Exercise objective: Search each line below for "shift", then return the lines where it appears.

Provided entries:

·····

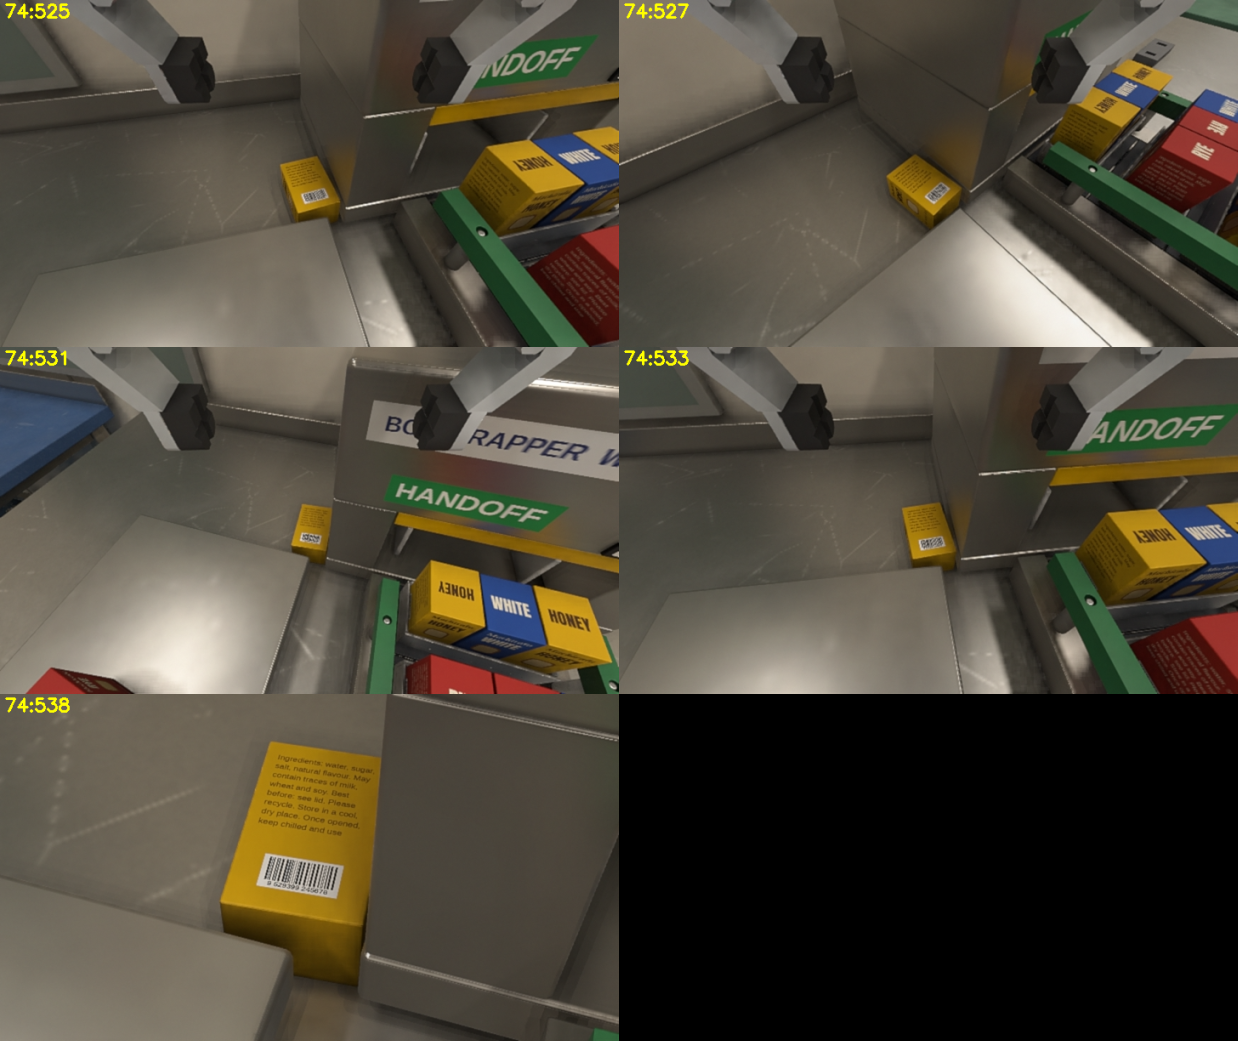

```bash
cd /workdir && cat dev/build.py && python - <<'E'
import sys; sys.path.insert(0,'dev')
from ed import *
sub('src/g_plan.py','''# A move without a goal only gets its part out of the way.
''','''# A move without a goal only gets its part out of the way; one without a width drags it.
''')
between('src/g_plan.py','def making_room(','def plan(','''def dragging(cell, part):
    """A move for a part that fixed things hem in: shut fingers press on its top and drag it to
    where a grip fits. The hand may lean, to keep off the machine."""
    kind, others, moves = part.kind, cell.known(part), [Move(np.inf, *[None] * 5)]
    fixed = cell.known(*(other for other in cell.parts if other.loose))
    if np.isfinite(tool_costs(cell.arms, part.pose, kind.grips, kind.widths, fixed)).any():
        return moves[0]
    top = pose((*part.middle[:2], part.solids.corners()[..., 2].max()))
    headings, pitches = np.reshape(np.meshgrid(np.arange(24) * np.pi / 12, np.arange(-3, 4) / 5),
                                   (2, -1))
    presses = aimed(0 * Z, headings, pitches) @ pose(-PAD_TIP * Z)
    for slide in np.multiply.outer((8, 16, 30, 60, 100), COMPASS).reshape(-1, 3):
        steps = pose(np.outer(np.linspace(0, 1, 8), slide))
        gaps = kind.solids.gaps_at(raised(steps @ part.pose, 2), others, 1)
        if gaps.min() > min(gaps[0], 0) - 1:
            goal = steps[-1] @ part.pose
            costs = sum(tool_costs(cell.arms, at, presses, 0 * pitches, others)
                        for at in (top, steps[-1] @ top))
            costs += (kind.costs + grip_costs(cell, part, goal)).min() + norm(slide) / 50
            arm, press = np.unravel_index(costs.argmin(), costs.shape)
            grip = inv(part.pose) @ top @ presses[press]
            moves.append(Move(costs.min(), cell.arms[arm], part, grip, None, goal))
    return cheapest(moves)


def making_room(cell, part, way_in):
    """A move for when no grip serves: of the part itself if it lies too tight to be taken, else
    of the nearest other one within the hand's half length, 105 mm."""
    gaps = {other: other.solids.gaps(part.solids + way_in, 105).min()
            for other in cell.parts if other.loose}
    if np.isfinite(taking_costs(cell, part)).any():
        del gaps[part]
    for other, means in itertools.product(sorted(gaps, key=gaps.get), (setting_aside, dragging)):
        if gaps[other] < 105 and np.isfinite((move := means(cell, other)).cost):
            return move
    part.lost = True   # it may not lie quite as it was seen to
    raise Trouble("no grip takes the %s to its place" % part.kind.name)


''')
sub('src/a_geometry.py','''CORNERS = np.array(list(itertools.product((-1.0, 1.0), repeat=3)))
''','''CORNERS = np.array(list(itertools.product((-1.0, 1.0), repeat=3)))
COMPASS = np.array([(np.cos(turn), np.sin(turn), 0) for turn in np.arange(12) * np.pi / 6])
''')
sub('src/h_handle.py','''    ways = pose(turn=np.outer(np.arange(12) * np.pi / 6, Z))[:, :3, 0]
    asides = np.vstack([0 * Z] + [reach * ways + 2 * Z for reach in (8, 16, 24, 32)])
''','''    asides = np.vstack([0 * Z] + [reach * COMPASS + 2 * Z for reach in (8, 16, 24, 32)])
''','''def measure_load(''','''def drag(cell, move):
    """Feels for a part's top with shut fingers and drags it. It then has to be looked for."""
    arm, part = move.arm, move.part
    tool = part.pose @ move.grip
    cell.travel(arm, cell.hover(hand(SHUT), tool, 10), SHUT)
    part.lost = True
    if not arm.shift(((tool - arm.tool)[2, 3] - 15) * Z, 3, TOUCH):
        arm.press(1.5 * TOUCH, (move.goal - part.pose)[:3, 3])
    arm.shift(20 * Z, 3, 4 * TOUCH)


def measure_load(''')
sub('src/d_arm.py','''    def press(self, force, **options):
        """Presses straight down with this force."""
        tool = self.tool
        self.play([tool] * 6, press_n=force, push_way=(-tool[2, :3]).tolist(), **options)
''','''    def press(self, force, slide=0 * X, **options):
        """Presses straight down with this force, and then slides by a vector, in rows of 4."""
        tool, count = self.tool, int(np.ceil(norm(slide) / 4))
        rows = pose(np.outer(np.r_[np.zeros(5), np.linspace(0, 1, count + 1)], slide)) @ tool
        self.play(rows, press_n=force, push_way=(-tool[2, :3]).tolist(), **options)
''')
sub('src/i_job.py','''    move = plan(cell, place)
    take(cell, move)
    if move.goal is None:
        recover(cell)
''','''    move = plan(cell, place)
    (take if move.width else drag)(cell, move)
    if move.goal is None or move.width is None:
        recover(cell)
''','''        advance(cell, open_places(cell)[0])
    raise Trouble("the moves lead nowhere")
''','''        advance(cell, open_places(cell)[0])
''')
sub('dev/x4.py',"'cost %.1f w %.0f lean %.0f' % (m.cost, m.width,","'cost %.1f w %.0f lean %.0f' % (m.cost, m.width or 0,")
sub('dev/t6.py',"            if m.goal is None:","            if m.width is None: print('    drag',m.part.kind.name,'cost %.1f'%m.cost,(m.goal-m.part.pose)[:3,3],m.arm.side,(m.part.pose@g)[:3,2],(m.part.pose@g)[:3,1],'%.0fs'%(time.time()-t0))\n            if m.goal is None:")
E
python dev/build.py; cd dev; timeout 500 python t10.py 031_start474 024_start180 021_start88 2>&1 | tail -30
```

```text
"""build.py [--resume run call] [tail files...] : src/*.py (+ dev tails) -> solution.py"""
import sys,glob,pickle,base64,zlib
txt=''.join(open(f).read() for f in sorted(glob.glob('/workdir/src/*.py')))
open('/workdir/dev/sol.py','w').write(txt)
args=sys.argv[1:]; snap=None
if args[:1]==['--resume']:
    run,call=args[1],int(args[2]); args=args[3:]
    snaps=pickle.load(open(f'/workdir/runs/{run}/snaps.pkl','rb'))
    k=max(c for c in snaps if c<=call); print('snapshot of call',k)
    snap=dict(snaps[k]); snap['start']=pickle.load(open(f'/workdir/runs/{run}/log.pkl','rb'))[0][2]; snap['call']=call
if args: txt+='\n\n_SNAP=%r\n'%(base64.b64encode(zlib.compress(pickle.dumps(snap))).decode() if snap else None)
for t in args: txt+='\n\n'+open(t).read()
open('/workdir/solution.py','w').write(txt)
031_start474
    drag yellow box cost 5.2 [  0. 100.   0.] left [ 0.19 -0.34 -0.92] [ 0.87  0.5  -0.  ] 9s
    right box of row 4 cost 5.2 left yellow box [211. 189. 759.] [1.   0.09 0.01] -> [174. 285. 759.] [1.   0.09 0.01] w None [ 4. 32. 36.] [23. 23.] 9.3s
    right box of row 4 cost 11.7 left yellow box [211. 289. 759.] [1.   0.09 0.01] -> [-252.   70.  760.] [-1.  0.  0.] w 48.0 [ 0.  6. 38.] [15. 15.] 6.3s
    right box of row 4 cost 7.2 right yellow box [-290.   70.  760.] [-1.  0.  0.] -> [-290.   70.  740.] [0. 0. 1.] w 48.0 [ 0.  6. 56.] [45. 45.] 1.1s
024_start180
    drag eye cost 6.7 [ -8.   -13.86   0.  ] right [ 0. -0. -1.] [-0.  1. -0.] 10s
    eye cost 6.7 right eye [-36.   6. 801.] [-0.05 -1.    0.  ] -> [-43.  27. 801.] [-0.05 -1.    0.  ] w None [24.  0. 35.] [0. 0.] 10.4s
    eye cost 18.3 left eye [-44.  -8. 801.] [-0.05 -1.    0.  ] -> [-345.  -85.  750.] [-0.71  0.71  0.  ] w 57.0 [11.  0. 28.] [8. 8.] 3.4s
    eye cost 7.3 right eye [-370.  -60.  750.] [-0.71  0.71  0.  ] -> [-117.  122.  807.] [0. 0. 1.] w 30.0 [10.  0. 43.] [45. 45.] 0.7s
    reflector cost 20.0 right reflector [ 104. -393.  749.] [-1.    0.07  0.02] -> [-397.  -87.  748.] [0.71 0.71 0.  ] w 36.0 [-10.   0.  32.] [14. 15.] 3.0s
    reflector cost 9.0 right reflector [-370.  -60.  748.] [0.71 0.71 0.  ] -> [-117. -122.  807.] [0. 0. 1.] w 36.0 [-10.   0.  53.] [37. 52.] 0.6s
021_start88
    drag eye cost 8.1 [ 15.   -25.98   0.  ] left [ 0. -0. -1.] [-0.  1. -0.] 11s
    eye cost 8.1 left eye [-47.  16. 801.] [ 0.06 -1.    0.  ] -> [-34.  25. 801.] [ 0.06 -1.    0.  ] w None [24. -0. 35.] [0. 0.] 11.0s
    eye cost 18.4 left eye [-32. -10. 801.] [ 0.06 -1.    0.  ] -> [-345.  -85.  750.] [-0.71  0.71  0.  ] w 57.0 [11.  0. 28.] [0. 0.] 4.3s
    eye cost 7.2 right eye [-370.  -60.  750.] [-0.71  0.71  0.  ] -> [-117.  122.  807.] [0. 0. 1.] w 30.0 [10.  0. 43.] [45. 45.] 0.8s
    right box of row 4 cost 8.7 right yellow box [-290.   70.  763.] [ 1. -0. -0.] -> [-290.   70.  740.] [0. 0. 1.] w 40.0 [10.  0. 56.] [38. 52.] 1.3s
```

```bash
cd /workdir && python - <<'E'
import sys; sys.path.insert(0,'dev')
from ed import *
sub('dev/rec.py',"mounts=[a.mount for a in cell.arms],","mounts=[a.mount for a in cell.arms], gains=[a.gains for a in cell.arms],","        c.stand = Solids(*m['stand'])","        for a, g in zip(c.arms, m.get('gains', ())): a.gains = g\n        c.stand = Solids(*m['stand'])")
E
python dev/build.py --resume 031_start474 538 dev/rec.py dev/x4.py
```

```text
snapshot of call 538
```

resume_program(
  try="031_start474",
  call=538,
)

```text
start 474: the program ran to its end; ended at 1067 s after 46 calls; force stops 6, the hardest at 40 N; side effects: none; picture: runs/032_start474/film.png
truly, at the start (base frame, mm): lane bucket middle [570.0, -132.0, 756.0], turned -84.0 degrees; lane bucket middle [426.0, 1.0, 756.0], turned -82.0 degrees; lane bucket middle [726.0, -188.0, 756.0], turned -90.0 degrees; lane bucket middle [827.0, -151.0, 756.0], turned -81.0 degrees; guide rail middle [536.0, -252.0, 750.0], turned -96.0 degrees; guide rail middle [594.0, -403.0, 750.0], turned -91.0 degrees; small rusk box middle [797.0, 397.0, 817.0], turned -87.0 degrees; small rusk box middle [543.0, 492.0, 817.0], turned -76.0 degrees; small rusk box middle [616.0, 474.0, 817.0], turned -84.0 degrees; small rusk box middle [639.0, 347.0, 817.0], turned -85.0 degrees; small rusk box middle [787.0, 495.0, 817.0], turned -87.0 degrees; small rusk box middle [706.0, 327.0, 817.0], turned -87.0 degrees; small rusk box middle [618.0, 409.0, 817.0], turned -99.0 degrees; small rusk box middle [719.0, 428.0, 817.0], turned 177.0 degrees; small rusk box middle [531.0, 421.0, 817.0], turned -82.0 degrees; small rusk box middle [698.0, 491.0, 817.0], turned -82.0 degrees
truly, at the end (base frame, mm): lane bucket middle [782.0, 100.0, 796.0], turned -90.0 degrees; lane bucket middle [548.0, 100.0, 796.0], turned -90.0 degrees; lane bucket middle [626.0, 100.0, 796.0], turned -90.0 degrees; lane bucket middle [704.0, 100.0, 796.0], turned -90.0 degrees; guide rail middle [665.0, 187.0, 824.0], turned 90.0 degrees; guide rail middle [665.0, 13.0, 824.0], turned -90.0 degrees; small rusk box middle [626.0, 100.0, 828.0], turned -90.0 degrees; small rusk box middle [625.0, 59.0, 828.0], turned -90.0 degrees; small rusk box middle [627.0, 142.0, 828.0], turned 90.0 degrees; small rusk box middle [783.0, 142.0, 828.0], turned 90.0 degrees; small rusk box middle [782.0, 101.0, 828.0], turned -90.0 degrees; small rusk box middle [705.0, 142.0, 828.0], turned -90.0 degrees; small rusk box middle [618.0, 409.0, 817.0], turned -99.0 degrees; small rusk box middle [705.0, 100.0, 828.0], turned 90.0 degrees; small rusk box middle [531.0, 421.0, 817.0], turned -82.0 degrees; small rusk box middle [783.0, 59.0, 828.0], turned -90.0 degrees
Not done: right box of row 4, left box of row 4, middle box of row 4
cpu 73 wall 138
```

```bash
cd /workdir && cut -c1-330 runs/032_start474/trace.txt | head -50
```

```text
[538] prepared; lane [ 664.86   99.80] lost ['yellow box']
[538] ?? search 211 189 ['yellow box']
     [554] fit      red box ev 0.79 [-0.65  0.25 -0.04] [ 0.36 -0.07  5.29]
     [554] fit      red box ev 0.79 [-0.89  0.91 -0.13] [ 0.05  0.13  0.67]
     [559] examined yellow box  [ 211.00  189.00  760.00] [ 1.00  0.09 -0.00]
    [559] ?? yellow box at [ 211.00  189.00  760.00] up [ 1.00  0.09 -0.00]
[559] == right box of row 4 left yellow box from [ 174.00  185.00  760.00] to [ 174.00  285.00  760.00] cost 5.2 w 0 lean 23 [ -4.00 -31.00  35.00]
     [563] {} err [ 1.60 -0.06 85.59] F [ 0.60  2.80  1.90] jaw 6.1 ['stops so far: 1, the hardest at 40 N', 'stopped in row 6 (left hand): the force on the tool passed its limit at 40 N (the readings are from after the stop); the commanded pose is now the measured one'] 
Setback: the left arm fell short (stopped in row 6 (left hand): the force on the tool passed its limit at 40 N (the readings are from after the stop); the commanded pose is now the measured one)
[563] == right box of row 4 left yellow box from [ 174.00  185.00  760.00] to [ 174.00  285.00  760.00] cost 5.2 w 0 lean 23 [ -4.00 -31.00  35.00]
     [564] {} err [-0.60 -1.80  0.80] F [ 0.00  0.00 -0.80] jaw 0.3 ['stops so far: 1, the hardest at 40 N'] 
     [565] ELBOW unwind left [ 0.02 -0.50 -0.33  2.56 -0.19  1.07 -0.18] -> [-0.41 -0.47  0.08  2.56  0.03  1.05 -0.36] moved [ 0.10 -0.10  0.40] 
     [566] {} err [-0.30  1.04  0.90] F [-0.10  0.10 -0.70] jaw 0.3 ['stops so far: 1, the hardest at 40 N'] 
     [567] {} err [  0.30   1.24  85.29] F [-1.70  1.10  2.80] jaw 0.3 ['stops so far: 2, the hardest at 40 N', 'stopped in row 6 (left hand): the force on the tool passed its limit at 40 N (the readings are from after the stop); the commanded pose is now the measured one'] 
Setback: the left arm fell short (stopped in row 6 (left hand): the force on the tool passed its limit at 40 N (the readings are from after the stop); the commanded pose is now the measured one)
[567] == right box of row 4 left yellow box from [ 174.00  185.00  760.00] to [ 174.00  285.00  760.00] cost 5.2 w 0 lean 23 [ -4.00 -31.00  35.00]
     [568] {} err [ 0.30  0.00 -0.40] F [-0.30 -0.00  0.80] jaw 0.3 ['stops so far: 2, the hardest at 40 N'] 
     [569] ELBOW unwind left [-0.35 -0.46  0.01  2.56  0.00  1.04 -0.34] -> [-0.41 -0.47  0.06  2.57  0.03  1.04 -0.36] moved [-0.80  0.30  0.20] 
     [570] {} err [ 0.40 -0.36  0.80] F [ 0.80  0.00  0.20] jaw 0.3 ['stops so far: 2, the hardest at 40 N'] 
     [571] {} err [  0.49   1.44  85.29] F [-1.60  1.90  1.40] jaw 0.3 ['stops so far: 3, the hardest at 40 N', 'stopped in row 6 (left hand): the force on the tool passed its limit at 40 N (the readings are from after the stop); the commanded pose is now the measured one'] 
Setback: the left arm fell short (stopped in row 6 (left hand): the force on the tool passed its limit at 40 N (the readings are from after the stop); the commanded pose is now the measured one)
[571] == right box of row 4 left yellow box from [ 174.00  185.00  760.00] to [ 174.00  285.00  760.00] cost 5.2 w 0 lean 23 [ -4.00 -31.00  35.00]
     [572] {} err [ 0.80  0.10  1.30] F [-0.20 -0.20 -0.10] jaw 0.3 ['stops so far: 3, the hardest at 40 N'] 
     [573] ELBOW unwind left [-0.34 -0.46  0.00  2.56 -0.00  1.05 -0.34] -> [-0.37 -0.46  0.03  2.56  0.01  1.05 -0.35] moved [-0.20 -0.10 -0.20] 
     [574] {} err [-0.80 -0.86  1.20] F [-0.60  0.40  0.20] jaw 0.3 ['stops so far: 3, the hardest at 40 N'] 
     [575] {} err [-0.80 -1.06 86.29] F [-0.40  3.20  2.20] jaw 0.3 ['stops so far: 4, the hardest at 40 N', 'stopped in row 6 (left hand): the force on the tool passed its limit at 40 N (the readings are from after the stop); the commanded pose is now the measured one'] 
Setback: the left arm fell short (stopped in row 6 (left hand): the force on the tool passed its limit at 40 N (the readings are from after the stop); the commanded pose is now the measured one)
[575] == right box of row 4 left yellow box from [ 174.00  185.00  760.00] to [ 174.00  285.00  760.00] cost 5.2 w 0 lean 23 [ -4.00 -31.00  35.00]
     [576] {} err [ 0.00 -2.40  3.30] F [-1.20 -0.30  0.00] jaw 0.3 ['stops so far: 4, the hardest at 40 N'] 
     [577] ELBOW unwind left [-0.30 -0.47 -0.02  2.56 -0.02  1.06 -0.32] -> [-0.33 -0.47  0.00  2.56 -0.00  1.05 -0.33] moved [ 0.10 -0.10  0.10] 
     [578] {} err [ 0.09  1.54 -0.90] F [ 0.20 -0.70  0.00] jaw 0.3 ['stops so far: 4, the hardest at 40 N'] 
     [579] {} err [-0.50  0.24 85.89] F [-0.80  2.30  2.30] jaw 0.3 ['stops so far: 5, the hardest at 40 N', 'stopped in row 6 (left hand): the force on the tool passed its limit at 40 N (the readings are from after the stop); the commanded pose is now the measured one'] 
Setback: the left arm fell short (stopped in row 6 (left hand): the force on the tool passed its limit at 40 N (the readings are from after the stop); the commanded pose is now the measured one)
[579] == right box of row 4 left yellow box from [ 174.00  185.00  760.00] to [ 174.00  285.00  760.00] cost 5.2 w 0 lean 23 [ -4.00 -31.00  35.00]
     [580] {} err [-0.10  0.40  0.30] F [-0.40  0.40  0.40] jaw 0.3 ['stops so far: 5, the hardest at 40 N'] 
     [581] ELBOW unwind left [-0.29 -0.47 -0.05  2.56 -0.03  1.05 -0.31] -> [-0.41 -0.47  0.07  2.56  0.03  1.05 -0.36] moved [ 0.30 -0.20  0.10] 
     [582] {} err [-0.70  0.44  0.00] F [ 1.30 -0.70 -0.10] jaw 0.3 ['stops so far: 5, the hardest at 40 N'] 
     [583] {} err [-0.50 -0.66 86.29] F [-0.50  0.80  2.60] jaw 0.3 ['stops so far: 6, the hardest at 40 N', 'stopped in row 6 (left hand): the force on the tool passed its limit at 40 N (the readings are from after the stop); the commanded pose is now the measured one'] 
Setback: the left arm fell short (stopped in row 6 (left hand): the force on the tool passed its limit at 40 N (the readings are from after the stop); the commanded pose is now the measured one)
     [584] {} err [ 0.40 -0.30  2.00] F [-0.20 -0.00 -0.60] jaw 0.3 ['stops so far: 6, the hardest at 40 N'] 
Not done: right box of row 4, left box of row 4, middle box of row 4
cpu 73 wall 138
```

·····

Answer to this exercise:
    if not arm.shift(((tool - arm.tool)[2, 3] - 15) * Z, 3, TOUCH):
    arm.shift(20 * Z, 3, 4 * TOUCH)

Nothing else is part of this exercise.